Ce siècle a méprisé les siècles
passés, les sciences des siècles passés. Moi je vous dis : s’il reste
encore une lueur d’espoir, oubliez ce qui s’est fait dans les cent dernières
années et reprenez là où nous en étions avant. Nous avons vu un chef de guerre
qui a conquis le monde, un savant qui a calculé la distance des planètes et la
réfraction de la lumière, nous avons vu un génie qui a retrouvé la trace de
l’homme dans des pierres millénaires, nous avons vu un ingénieur qui a survolé
la mer et nous avons vu un avion au milieu des nuages et nous avons vu la
lumière invisible qui rend visible les viscères et la moelle. Mais nous en
avons assez, ajournons tout cela car nous avons oublié quelqu’un :
l’alchimiste qui cherchait l’élixir au fond de son atelier.
Clown des manuels scolaires,
cible des caricatures, barbu farfelu, tu as concocté des sucs inconnus parmi de
petites flammes vertes, tu cherchais le produit miracle de la jeunesse
souriante et tu as trouvé à sa place la poudre à canon – reviens dans ton
atelier et reprends ton travail. Tu étais le seul à te préoccuper de ce qui est
le plus important, qu’il ne faudrait jamais repousser au bénéfice d’autres
activités, les hommes, ces malheureux.
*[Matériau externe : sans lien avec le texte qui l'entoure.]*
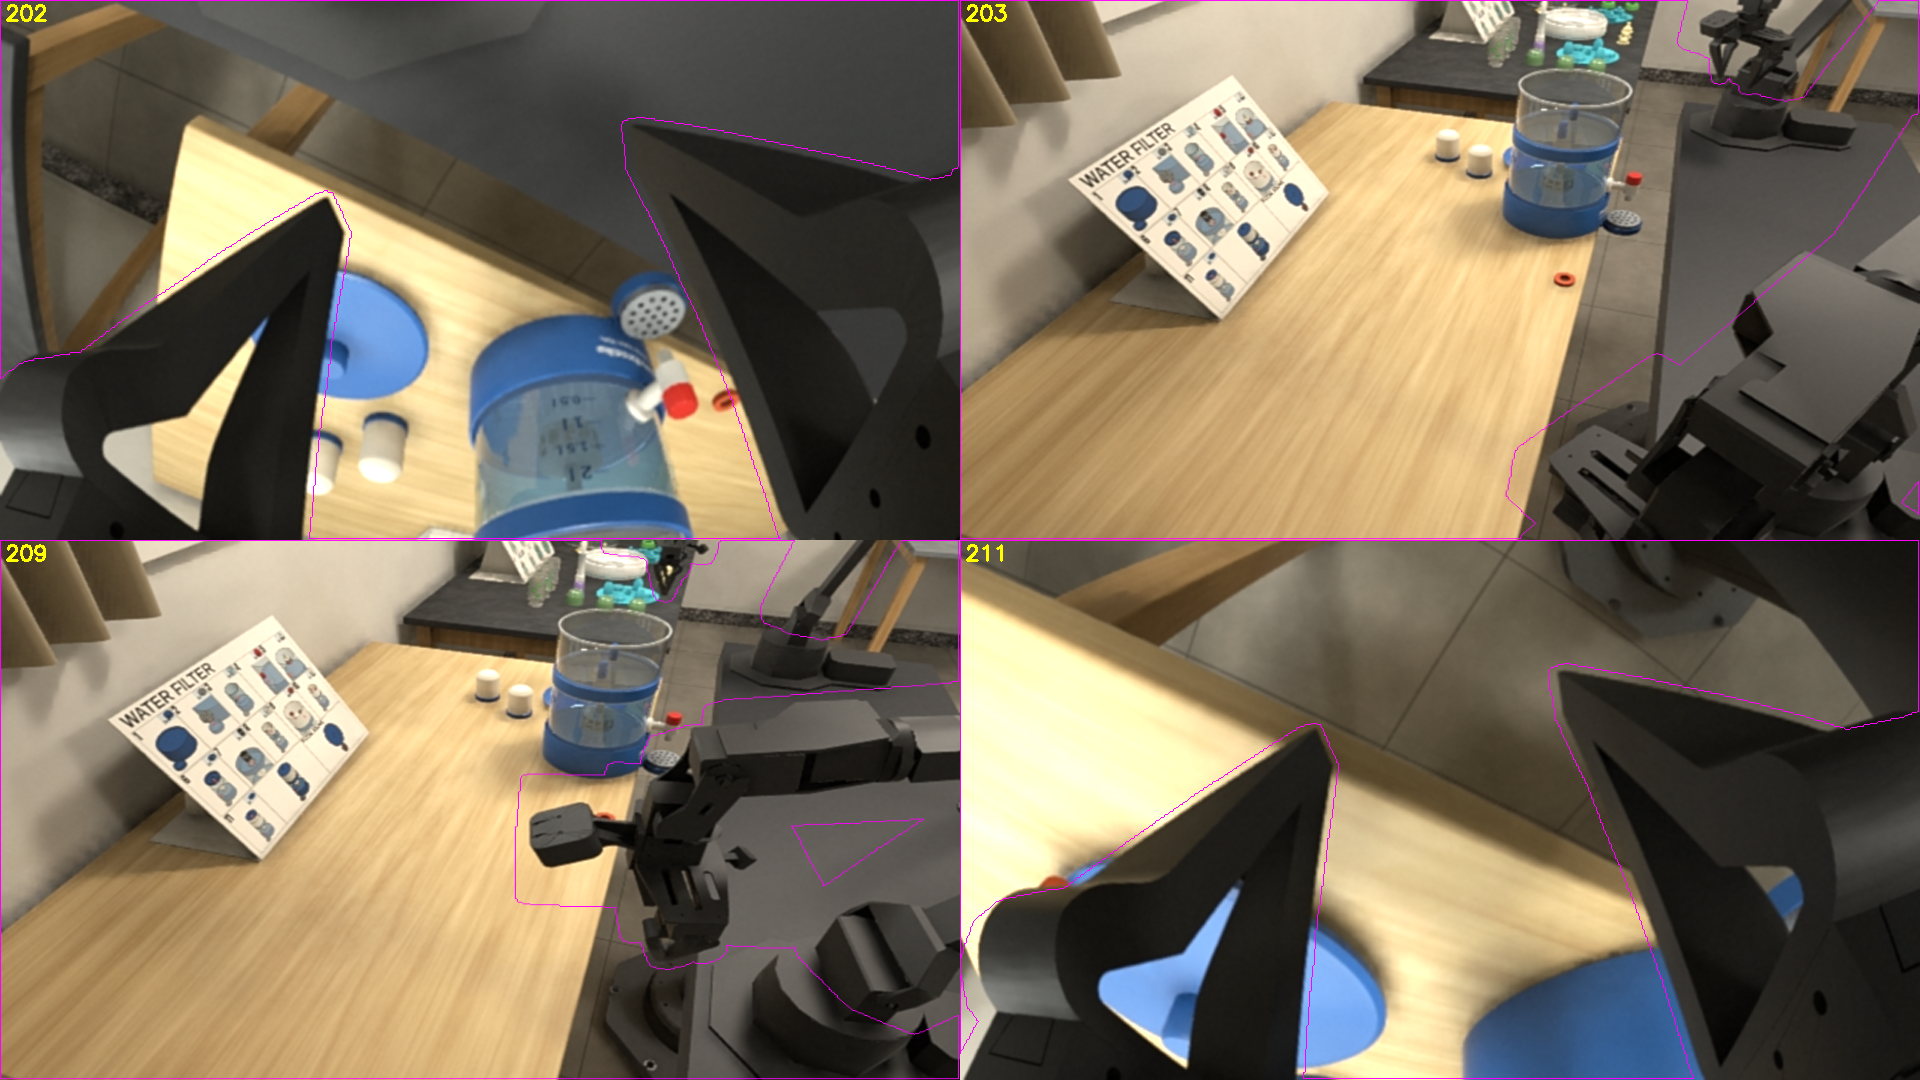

Tu aimes le réel, le substantiel, le
véridique – comment avons-nous pu t’oublier ? Nous avons écouté bouche bée
un passionné, un fou qui a désigné des étoiles lointaines et qui nous a jalonné
des chemins – nous avons applaudi un poète qui a trouvé des métaphores à nos
douleurs, nous avons célébré un orateur qui a enterré en mots emphatiques le
pauvre pécheur mort : c’est à cela que nous avons gaspillé notre force et
notre temps. Or la vérité est que l’homme, à la source de toute joie, toute
beauté, toute bonté, périt vilainement et cruellement, il n’a pas autant de
force dans l’existence que la pierre stupide ou l’air froid. Notre cerveau, nos
nerfs, notre cœur sont l’instrument le plus précieux sur cette Terre et le plus
superbe de la joie et de la conscience infinies, un exemple invraisemblable du
trésor le plus sensible, le plus noble, le plus parfait, pour de sales petites
bêtes, des germes humides et ça ne dure même pas aussi longtemps que le rude
récipient osseux dans lequel il s’est niché pour se protéger. Voici la
vérité : c’est une honte que l’homme, la plus belle opportunité de la joie
et de la beauté sur cette Terre, dépérisse et disparaisse en quelques années,
enterrant pour toujours un monde qui est plus beau et meilleur que celui qui a
été créé par un dieu inconnu et sur lequel nous avons vu à travers les fenêtres
de nos yeux.
Vous n’êtes même pas capables de
courber un cheveu : vous êtes incapables de prolonger une vie de deux
jours – comment osez-vous juger, distribuer la mort, comment osez-vous forger
des plans, calculer l’avenir, chercher les lois de la lumière et de l’électricité ?
Comment osez-vous vous élever et voler entre les nuages, descendre au fond des
océans, sortir dans la rue, comment osez-vous tout cela avant de régler ceci au
prix de l’extrême tension de toutes vos forces, toute votre attention, tout
votre talent ? Il y a ici une unique chose qui soit certitude : le
corps humain qui veut et sait vivre, mieux et plus joliment que tout autre être
vivant, il y a ici le plus magnifique récipient de tout contenu – laissez l’âme
et son immortalité ! Hommes, vivants, la mort hideuse et malveillante veut
nous repousser au néant – lâchez tout, cessez toute activité, courez dans les
ateliers, brisez les observatoires et les canons – tout cela peut attendre.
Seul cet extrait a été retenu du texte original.